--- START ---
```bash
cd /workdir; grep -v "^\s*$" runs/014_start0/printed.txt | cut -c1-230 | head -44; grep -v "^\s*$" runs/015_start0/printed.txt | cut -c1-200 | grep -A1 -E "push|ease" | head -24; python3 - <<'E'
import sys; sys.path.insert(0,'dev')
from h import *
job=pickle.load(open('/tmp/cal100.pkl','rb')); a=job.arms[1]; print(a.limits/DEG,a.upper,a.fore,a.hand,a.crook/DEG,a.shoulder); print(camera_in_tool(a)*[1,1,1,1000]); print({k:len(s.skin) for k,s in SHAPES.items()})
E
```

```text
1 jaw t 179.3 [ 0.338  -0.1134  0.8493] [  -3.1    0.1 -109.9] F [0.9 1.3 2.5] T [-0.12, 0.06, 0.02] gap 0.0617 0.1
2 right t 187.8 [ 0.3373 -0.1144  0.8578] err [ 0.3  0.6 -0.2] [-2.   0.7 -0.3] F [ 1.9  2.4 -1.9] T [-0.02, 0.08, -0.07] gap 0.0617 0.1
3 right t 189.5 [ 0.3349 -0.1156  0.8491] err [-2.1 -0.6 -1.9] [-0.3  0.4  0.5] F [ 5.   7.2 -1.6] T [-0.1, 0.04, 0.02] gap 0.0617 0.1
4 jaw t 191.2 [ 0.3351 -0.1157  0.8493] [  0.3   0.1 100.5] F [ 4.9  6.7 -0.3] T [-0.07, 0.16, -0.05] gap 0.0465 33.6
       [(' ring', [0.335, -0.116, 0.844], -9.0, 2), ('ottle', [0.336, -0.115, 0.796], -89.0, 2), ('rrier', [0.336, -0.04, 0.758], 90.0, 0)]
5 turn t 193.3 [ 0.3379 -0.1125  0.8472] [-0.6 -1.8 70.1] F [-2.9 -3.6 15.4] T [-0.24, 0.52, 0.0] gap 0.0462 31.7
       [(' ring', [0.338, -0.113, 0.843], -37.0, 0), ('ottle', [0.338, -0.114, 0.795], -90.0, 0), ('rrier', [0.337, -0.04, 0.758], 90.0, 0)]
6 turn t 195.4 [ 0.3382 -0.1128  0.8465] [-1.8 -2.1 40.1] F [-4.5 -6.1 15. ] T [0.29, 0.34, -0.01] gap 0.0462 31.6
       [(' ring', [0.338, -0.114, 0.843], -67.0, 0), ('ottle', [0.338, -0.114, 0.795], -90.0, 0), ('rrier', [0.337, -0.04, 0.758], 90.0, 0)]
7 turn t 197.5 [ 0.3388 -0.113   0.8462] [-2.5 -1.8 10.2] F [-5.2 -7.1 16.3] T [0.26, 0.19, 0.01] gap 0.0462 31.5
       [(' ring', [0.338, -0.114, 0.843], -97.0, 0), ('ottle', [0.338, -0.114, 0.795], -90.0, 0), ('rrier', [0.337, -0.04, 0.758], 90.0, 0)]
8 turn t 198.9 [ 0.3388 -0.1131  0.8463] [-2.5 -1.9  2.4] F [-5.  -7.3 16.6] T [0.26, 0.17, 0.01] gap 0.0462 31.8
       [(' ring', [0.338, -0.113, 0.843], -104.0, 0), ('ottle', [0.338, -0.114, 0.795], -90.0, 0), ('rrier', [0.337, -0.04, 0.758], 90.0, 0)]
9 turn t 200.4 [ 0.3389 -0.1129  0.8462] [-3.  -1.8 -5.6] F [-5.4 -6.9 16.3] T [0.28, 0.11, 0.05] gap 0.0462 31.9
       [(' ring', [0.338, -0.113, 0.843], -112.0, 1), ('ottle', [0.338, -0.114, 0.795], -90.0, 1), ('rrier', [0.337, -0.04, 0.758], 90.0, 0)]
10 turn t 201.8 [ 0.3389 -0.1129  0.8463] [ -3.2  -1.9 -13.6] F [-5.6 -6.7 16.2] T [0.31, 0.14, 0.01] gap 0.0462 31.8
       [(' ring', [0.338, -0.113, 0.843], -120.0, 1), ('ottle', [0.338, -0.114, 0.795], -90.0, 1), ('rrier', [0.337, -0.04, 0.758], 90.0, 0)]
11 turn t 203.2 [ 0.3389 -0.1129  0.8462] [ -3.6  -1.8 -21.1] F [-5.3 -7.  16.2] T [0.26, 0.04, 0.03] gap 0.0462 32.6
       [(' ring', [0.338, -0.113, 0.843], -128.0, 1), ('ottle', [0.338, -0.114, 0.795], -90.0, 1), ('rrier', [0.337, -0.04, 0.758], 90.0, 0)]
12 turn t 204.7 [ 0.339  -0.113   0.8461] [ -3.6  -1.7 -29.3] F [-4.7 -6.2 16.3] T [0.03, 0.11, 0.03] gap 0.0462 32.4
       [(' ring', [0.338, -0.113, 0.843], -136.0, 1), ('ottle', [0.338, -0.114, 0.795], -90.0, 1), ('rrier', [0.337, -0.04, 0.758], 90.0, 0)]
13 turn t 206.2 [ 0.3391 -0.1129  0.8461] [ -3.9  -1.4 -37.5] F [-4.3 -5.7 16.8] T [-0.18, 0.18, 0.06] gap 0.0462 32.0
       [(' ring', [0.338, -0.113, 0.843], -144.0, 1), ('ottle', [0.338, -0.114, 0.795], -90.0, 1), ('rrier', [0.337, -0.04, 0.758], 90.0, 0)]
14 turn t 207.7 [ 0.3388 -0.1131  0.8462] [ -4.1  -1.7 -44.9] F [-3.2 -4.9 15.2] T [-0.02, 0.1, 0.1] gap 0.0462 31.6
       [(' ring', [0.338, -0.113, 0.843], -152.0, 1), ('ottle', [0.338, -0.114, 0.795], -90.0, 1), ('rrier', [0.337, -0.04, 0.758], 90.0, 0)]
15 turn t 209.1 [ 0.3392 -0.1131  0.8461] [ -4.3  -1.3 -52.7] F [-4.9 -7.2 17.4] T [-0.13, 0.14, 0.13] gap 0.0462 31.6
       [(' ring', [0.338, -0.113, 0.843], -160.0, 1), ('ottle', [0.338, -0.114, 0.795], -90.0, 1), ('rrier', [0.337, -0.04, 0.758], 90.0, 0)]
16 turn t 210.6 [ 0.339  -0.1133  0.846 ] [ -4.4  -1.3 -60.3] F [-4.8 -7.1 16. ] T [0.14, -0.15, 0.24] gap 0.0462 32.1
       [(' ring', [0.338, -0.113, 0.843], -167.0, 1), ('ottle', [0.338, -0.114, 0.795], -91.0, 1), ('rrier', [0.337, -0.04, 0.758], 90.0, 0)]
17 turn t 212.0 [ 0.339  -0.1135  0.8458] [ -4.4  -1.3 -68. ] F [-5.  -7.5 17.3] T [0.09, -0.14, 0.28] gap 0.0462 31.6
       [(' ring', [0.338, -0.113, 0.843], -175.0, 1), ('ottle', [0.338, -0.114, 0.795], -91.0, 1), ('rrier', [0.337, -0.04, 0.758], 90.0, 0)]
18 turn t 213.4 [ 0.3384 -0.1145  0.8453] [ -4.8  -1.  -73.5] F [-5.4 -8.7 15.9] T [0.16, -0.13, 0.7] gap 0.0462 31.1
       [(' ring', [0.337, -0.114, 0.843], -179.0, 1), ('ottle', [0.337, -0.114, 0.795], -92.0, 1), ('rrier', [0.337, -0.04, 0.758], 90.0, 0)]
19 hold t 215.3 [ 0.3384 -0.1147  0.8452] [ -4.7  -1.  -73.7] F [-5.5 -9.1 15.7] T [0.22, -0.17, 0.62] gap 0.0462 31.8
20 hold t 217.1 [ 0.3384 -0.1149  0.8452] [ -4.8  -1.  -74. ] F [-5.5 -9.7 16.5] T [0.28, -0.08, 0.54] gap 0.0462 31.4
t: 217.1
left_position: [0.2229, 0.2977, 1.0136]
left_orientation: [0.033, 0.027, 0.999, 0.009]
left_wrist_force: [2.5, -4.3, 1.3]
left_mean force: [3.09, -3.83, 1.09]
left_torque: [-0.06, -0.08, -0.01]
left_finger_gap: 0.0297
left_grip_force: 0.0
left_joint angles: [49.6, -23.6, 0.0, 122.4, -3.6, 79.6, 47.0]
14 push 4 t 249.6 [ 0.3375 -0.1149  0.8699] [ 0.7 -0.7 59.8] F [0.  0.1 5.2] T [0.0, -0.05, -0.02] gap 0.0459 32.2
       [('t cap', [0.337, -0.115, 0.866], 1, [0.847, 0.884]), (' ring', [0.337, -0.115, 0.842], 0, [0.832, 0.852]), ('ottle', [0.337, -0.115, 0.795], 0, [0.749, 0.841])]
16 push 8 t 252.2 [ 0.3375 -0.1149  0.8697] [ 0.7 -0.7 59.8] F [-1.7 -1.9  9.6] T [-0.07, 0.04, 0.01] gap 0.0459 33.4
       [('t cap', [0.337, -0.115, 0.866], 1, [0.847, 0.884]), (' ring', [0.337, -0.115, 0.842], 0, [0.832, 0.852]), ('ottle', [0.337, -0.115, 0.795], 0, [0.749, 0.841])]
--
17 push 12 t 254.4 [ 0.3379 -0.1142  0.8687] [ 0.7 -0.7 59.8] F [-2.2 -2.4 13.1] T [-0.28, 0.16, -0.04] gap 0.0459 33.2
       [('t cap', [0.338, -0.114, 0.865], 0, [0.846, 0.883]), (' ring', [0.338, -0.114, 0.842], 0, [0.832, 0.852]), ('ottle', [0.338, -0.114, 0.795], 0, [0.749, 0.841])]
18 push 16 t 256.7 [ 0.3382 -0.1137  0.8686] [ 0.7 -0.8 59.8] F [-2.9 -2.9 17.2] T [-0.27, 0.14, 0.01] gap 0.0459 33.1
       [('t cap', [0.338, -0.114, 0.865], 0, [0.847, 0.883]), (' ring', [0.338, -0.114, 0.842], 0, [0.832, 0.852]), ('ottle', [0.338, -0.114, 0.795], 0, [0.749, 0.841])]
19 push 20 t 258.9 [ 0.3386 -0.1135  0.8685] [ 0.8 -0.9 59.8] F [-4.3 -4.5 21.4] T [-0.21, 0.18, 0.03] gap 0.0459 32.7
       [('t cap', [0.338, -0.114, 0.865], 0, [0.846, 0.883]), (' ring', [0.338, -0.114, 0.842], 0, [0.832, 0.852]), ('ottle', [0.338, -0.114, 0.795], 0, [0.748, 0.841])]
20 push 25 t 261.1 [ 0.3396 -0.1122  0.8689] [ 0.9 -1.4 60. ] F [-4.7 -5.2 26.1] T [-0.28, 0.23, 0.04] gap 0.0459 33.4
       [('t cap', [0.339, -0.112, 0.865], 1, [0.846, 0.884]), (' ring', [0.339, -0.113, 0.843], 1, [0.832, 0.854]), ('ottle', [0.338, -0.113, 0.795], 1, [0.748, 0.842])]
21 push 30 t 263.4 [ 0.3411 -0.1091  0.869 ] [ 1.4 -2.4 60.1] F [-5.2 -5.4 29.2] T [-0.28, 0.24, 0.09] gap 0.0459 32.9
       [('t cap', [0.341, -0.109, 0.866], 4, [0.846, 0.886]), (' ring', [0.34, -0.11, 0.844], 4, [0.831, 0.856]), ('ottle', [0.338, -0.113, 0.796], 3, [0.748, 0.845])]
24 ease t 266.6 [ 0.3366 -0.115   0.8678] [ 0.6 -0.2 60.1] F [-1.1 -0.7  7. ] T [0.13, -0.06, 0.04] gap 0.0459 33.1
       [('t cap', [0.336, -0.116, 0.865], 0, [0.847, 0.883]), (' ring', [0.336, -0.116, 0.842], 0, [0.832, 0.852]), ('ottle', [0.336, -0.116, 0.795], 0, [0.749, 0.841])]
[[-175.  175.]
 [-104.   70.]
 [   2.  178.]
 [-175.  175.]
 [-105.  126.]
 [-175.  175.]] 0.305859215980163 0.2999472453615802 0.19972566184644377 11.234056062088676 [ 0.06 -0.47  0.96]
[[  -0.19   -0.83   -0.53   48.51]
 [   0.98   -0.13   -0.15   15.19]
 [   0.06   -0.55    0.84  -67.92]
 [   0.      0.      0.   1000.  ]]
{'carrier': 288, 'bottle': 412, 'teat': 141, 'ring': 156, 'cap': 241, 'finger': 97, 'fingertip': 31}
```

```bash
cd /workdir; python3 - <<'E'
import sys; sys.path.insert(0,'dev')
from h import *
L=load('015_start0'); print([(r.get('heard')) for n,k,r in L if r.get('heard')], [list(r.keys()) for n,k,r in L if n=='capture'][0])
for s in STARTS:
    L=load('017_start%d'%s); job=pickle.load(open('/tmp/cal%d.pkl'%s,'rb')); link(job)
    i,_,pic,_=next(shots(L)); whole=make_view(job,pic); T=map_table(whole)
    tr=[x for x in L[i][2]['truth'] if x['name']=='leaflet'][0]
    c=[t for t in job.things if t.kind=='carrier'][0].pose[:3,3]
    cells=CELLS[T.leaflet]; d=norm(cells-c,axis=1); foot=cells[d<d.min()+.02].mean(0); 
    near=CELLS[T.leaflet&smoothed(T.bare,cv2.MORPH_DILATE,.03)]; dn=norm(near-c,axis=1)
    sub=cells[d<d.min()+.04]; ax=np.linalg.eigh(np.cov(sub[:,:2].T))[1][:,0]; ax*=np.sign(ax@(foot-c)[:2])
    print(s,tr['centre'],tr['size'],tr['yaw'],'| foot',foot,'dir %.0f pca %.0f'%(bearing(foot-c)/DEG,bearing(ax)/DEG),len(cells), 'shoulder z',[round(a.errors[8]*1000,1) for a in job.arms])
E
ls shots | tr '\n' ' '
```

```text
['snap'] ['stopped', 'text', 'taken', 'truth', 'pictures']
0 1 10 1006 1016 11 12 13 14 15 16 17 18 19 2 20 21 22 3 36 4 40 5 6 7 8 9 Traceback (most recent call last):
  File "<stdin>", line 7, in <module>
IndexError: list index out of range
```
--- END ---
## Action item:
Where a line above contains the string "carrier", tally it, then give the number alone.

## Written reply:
2